People are just not like that, discontented people tend to direct their discontentment not only at the real cause, but also allow it (given half an opportunity) to spill over into other areas; and they don’t tend to suddenly become completely happy and well adjusted once the real cause of their grievance is removed (anyone who has ever worked in a customer service role will confirm this – Once someone finds a flaw they will find ways to see 10 others too.) And we are talking not of merely slightly malcontent people, but of people so supposedly enraged that that they will actually take up arms. It’s just not realistic to see them settling down and suddenly trusting everyone else without any mechanism to assure them that they can.

Which is why ANY intelligent socialist sees the progressive path outlined by Marx, with Communism arising only after a prolonged period of Socialism involving gradually relaxing organised constraints upon people (in other words a state withering away, not magically disappearing), as the path to follow. Believing in ‘instant communism’ is like believing in fairy stories; anything is ‘plausible’ if you simply ignore why it is not.

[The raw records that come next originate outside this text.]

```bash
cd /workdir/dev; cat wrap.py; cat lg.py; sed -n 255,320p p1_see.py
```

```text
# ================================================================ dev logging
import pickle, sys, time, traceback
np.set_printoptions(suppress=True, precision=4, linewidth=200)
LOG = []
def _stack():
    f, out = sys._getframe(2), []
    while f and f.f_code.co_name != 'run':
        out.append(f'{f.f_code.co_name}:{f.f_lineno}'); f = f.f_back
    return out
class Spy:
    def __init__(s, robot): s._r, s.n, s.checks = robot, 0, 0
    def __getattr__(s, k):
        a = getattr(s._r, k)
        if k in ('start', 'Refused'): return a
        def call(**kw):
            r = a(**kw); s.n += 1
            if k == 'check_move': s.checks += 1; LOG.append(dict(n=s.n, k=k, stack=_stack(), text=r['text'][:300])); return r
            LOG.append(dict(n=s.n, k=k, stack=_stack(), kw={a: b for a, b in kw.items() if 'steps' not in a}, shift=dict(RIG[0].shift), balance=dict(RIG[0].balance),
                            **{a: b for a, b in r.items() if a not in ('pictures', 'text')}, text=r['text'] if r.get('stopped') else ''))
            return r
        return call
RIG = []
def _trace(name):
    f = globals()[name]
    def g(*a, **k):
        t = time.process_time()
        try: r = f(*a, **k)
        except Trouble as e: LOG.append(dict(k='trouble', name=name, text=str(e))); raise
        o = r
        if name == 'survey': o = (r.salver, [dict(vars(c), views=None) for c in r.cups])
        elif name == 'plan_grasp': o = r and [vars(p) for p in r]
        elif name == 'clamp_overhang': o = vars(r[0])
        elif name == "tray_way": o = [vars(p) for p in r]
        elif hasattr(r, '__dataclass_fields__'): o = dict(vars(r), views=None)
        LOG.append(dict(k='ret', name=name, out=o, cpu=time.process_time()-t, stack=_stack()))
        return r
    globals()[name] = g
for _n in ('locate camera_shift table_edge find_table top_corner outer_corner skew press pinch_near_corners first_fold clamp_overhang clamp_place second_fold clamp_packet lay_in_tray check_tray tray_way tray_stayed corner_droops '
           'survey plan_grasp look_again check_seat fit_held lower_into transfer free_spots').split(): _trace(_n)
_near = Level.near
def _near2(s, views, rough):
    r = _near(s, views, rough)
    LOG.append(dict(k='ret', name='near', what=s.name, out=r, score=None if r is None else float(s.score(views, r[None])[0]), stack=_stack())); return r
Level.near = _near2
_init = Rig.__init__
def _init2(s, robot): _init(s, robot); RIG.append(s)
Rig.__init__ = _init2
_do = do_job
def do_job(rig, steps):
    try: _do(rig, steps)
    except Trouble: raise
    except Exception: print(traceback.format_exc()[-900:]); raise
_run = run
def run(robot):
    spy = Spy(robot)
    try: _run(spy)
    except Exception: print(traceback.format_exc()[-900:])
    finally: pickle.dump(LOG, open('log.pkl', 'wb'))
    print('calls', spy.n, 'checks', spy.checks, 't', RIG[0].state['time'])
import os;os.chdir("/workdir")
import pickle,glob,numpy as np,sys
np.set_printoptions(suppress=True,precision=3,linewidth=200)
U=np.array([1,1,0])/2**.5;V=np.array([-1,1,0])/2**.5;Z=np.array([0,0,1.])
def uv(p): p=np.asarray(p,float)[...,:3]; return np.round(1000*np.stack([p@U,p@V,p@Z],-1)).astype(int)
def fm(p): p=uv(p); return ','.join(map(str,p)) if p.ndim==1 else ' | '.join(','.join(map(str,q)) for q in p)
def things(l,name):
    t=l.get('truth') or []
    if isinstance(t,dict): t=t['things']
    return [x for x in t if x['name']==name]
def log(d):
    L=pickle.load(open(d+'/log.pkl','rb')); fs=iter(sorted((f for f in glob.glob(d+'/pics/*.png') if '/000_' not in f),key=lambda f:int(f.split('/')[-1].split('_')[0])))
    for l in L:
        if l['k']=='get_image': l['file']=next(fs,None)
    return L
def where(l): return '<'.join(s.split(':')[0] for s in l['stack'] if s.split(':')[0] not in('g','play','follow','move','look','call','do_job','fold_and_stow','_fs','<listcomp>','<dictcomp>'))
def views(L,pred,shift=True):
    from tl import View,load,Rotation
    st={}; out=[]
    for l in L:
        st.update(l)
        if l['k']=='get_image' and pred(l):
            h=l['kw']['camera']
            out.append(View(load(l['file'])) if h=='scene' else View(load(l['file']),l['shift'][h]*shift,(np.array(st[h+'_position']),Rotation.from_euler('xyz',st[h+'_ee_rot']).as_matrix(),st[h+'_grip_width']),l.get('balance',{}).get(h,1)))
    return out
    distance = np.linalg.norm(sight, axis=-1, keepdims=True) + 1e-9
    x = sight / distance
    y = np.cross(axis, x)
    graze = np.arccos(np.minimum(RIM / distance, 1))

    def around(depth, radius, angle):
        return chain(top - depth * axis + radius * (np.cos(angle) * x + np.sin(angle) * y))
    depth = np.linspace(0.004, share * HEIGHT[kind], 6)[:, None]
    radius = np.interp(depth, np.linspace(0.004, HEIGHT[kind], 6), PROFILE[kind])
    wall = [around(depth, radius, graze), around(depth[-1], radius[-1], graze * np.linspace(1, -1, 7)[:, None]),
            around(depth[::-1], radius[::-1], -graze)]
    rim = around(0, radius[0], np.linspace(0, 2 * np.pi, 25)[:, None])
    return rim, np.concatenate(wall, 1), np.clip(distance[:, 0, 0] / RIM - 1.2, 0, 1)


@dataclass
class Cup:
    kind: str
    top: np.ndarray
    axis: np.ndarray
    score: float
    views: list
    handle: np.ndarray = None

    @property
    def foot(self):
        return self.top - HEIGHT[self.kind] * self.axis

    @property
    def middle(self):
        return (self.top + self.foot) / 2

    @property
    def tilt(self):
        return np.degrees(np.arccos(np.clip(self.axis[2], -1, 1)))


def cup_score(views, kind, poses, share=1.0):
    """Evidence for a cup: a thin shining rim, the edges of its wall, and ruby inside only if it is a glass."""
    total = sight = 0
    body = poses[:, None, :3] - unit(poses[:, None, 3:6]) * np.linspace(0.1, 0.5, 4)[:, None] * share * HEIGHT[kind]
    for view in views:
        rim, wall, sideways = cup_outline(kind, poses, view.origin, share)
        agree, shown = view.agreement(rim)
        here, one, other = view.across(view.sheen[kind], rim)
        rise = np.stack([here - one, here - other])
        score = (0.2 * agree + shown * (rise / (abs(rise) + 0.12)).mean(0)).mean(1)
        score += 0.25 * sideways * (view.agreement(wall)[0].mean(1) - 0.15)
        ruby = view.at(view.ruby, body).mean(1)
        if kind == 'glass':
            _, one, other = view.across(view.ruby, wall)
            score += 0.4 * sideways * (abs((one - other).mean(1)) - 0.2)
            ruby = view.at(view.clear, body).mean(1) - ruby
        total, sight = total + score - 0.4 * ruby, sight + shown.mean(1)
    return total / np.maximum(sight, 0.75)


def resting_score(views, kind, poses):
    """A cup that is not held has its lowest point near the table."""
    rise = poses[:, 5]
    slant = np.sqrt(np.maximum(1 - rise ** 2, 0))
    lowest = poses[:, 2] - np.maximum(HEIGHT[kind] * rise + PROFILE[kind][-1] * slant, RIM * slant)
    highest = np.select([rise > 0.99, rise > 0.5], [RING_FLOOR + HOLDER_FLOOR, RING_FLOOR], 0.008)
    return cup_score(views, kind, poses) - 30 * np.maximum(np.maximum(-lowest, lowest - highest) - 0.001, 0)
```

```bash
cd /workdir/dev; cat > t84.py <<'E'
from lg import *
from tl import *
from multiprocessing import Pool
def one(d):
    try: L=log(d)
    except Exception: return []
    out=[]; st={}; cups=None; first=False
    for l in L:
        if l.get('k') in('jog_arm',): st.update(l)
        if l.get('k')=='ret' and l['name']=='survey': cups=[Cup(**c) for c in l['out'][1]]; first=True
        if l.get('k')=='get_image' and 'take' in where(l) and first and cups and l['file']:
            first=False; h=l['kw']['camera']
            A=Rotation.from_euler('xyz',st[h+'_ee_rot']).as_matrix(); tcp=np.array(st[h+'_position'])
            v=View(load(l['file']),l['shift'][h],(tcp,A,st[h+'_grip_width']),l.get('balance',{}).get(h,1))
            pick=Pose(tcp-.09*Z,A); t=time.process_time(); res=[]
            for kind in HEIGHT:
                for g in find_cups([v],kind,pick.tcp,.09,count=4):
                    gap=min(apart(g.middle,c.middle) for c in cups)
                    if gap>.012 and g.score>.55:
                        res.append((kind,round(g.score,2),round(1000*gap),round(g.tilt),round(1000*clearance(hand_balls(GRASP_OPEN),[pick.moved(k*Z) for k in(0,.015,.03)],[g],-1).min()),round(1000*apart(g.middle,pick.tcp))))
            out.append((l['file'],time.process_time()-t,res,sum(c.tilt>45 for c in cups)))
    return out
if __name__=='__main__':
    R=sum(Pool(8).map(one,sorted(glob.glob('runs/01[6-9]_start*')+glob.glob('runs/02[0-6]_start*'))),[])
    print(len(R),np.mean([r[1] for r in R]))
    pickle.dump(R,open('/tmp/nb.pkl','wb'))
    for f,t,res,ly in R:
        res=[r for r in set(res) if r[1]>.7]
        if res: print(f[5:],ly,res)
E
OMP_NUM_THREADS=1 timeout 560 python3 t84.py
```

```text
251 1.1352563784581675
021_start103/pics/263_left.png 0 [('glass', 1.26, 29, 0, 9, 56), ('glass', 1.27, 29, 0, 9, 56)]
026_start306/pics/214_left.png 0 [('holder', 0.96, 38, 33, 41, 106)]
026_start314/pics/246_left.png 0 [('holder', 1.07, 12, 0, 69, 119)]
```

The progressive path of leninists, and quasi leninists such as myself, eliminates the need for blind trust. That’s what is so powerful about it. Its not as ideal a world as one in which trust simply exists as a given obviously, but it is actually practical as opposed to merely wishful.

Marx got it right. The pied piper has it wrong. It’s that simple really.

redstar2000
8th October 2003, 07:15
Originally posted by [email protected] 6 2003, 09:18 PM
my us gov teach brought something up that caught my attention. he said that communism won't work because their belief is that everyone will pitch in their money and then this money will be equally distributed to the people. what happens about the lazy people and the people who don't work? they get the same as someone who works his ass off?

in capitalism, it's all about self improvement and being on the top and that creates motivation to try hard and do well. when more people have this kind of attitude, their nation will grow much stronger.

what's your take in this?
Have you ever noticed that when capitalists/pro-capitalists talk about "self-improvement", they always mean getting more money?

How does it "improve" a human being to "get more money"? Is Rupert Murdoch or Bill Gates a "better" human than you or me or even your rather ignorant "teacher"?

Be that as it may, let's talk about the folks "who work their ass off" and the "lazy parasites" who sit around with their thumbs up their ass. Is this really a meaningful distinction?

I do not think it is...I think it's yet another one of those "fake dichotomies" that bourgeois ideology generates to justify the existence of class society.

In capitalism, most people who "work their ass off" actually do so not from a motive of "self-improvement" but out of a fear of degradation...of being shoved down into the ranks of the desperately poor. No matter how much they accumulate--indeed even when they have wealth that they could not spend in a lifetime--they feel the "mental lash" of insecurity. They work as hard as they can until they drop dead.

Now, let's look at those "lazy parasites". The reason they "don't want to work" is obvious and rational under capitalism: no amount of hard work will suffice to ever lift them out of the ranks of the desperately poor.

Did you know that most of the people who buy lottery tickets are poor? Why? Because a small chance of escaping the shit zone is better than no chance.

What about those people, however small their numbers really are, who "work their way up out of the shit"?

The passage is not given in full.